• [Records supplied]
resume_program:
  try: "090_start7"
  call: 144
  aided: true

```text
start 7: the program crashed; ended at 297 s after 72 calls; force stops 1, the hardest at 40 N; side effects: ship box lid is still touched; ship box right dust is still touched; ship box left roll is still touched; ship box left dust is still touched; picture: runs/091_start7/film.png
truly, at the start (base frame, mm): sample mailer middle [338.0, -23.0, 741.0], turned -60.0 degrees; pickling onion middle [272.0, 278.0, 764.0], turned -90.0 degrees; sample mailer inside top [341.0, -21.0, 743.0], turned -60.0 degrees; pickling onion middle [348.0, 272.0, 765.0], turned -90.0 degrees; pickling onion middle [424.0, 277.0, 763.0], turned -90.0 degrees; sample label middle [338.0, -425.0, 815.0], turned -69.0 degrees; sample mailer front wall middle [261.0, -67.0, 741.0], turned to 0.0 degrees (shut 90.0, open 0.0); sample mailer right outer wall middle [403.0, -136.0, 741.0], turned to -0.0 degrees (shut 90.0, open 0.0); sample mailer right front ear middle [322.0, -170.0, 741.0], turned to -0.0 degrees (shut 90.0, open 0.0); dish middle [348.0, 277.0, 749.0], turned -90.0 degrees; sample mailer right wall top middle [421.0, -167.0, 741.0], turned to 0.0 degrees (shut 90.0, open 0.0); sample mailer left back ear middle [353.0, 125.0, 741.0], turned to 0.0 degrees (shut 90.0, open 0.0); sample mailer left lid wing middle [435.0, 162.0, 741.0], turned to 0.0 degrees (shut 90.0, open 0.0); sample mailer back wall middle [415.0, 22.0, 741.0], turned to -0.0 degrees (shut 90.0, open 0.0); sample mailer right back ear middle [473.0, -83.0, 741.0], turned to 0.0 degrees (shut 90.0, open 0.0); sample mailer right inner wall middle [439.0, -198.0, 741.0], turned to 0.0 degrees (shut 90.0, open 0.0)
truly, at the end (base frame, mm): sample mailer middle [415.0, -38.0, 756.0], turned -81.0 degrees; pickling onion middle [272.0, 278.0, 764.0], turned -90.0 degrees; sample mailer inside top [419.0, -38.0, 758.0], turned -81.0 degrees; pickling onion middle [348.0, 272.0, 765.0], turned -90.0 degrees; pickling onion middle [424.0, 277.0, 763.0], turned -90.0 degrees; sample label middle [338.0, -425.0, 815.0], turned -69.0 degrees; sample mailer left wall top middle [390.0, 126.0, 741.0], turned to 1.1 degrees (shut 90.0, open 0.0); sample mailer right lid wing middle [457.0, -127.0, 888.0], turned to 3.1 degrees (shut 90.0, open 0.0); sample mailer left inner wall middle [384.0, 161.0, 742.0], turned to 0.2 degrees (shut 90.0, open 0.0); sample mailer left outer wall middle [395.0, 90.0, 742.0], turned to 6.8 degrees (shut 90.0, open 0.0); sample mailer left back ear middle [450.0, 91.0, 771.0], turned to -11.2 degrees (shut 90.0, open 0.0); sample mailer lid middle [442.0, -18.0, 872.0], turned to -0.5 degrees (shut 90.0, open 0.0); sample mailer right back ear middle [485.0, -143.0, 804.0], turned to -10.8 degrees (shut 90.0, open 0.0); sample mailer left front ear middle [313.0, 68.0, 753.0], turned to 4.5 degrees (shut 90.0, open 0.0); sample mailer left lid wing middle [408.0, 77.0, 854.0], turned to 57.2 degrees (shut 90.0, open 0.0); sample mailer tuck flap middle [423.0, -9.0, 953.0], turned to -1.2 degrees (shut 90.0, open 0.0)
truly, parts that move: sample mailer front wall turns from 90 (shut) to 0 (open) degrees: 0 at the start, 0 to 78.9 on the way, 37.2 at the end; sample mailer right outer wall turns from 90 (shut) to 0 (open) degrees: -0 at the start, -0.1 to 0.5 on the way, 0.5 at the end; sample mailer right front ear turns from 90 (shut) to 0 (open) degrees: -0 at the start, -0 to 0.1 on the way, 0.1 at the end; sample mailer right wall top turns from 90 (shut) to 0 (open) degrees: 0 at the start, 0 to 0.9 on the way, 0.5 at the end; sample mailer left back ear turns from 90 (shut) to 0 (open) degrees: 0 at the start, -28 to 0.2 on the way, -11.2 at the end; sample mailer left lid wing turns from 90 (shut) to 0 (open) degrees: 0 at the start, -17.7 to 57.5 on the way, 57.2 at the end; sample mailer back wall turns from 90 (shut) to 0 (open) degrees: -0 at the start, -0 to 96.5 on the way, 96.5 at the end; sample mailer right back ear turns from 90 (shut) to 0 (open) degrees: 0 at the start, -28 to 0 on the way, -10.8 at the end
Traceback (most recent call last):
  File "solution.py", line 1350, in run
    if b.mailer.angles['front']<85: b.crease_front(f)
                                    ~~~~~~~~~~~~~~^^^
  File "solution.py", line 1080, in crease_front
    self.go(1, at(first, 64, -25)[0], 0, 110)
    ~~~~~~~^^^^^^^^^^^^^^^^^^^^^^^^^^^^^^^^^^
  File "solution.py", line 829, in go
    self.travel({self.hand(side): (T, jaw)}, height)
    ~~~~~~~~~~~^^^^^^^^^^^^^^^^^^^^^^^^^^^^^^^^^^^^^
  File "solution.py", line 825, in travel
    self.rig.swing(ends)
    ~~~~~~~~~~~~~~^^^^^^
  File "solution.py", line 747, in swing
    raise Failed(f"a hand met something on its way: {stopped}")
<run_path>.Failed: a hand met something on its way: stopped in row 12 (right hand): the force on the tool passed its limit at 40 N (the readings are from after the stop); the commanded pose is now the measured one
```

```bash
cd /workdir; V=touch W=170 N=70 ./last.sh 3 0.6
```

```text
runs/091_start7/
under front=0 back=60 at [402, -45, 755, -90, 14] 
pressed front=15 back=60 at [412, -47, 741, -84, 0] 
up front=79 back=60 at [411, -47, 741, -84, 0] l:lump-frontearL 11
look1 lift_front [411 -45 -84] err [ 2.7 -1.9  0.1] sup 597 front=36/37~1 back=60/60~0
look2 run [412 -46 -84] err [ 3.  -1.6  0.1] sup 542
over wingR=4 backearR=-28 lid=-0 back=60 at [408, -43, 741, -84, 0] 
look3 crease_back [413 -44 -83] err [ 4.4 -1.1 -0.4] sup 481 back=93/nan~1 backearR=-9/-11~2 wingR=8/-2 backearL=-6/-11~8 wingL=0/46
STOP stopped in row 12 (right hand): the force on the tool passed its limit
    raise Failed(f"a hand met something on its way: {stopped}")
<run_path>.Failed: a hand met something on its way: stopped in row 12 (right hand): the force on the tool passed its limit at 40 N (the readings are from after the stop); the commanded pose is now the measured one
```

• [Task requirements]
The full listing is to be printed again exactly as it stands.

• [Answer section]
resume_program:
  try: "090_start7"
  call: 144
  aided: true

```text
start 7: the program crashed; ended at 297 s after 72 calls; force stops 1, the hardest at 40 N; side effects: ship box lid is still touched; ship box right dust is still touched; ship box left roll is still touched; ship box left dust is still touched; picture: runs/091_start7/film.png
truly, at the start (base frame, mm): sample mailer middle [338.0, -23.0, 741.0], turned -60.0 degrees; pickling onion middle [272.0, 278.0, 764.0], turned -90.0 degrees; sample mailer inside top [341.0, -21.0, 743.0], turned -60.0 degrees; pickling onion middle [348.0, 272.0, 765.0], turned -90.0 degrees; pickling onion middle [424.0, 277.0, 763.0], turned -90.0 degrees; sample label middle [338.0, -425.0, 815.0], turned -69.0 degrees; sample mailer front wall middle [261.0, -67.0, 741.0], turned to 0.0 degrees (shut 90.0, open 0.0); sample mailer right outer wall middle [403.0, -136.0, 741.0], turned to -0.0 degrees (shut 90.0, open 0.0); sample mailer right front ear middle [322.0, -170.0, 741.0], turned to -0.0 degrees (shut 90.0, open 0.0); dish middle [348.0, 277.0, 749.0], turned -90.0 degrees; sample mailer right wall top middle [421.0, -167.0, 741.0], turned to 0.0 degrees (shut 90.0, open 0.0); sample mailer left back ear middle [353.0, 125.0, 741.0], turned to 0.0 degrees (shut 90.0, open 0.0); sample mailer left lid wing middle [435.0, 162.0, 741.0], turned to 0.0 degrees (shut 90.0, open 0.0); sample mailer back wall middle [415.0, 22.0, 741.0], turned to -0.0 degrees (shut 90.0, open 0.0); sample mailer right back ear middle [473.0, -83.0, 741.0], turned to 0.0 degrees (shut 90.0, open 0.0); sample mailer right inner wall middle [439.0, -198.0, 741.0], turned to 0.0 degrees (shut 90.0, open 0.0)
truly, at the end (base frame, mm): sample mailer middle [415.0, -38.0, 756.0], turned -81.0 degrees; pickling onion middle [272.0, 278.0, 764.0], turned -90.0 degrees; sample mailer inside top [419.0, -38.0, 758.0], turned -81.0 degrees; pickling onion middle [348.0, 272.0, 765.0], turned -90.0 degrees; pickling onion middle [424.0, 277.0, 763.0], turned -90.0 degrees; sample label middle [338.0, -425.0, 815.0], turned -69.0 degrees; sample mailer left wall top middle [390.0, 126.0, 741.0], turned to 1.1 degrees (shut 90.0, open 0.0); sample mailer right lid wing middle [457.0, -127.0, 888.0], turned to 3.1 degrees (shut 90.0, open 0.0); sample mailer left inner wall middle [384.0, 161.0, 742.0], turned to 0.2 degrees (shut 90.0, open 0.0); sample mailer left outer wall middle [395.0, 90.0, 742.0], turned to 6.8 degrees (shut 90.0, open 0.0); sample mailer left back ear middle [450.0, 91.0, 771.0], turned to -11.2 degrees (shut 90.0, open 0.0); sample mailer lid middle [442.0, -18.0, 872.0], turned to -0.5 degrees (shut 90.0, open 0.0); sample mailer right back ear middle [485.0, -143.0, 804.0], turned to -10.8 degrees (shut 90.0, open 0.0); sample mailer left front ear middle [313.0, 68.0, 753.0], turned to 4.5 degrees (shut 90.0, open 0.0); sample mailer left lid wing middle [408.0, 77.0, 854.0], turned to 57.2 degrees (shut 90.0, open 0.0); sample mailer tuck flap middle [423.0, -9.0, 953.0], turned to -1.2 degrees (shut 90.0, open 0.0)
truly, parts that move: sample mailer front wall turns from 90 (shut) to 0 (open) degrees: 0 at the start, 0 to 78.9 on the way, 37.2 at the end; sample mailer right outer wall turns from 90 (shut) to 0 (open) degrees: -0 at the start, -0.1 to 0.5 on the way, 0.5 at the end; sample mailer right front ear turns from 90 (shut) to 0 (open) degrees: -0 at the start, -0 to 0.1 on the way, 0.1 at the end; sample mailer right wall top turns from 90 (shut) to 0 (open) degrees: 0 at the start, 0 to 0.9 on the way, 0.5 at the end; sample mailer left back ear turns from 90 (shut) to 0 (open) degrees: 0 at the start, -28 to 0.2 on the way, -11.2 at the end; sample mailer left lid wing turns from 90 (shut) to 0 (open) degrees: 0 at the start, -17.7 to 57.5 on the way, 57.2 at the end; sample mailer back wall turns from 90 (shut) to 0 (open) degrees: -0 at the start, -0 to 96.5 on the way, 96.5 at the end; sample mailer right back ear turns from 90 (shut) to 0 (open) degrees: 0 at the start, -28 to 0 on the way, -10.8 at the end
Traceback (most recent call last):
  File "solution.py", line 1350, in run
    if b.mailer.angles['front']<85: b.crease_front(f)
                                    ~~~~~~~~~~~~~~^^^
  File "solution.py", line 1080, in crease_front
    self.go(1, at(first, 64, -25)[0], 0, 110)
    ~~~~~~~^^^^^^^^^^^^^^^^^^^^^^^^^^^^^^^^^^
  File "solution.py", line 829, in go
    self.travel({self.hand(side): (T, jaw)}, height)
    ~~~~~~~~~~~^^^^^^^^^^^^^^^^^^^^^^^^^^^^^^^^^^^^^
  File "solution.py", line 825, in travel
    self.rig.swing(ends)
    ~~~~~~~~~~~~~~^^^^^^
  File "solution.py", line 747, in swing
    raise Failed(f"a hand met something on its way: {stopped}")
<run_path>.Failed: a hand met something on its way: stopped in row 12 (right hand): the force on the tool passed its limit at 40 N (the readings are from after the stop); the commanded pose is now the measured one
```

```bash
cd /workdir; V=touch W=170 N=70 ./last.sh 3 0.6
```

```text
runs/091_start7/
under front=0 back=60 at [402, -45, 755, -90, 14] 
pressed front=15 back=60 at [412, -47, 741, -84, 0] 
up front=79 back=60 at [411, -47, 741, -84, 0] l:lump-frontearL 11
look1 lift_front [411 -45 -84] err [ 2.7 -1.9  0.1] sup 597 front=36/37~1 back=60/60~0
look2 run [412 -46 -84] err [ 3.  -1.6  0.1] sup 542
over wingR=4 backearR=-28 lid=-0 back=60 at [408, -43, 741, -84, 0] 
look3 crease_back [413 -44 -83] err [ 4.4 -1.1 -0.4] sup 481 back=93/nan~1 backearR=-9/-11~2 wingR=8/-2 backearL=-6/-11~8 wingL=0/46
STOP stopped in row 12 (right hand): the force on the tool passed its limit
    raise Failed(f"a hand met something on its way: {stopped}")
<run_path>.Failed: a hand met something on its way: stopped in row 12 (right hand): the force on the tool passed its limit at 40 N (the readings are from after the stop); the commanded pose is now the measured one
```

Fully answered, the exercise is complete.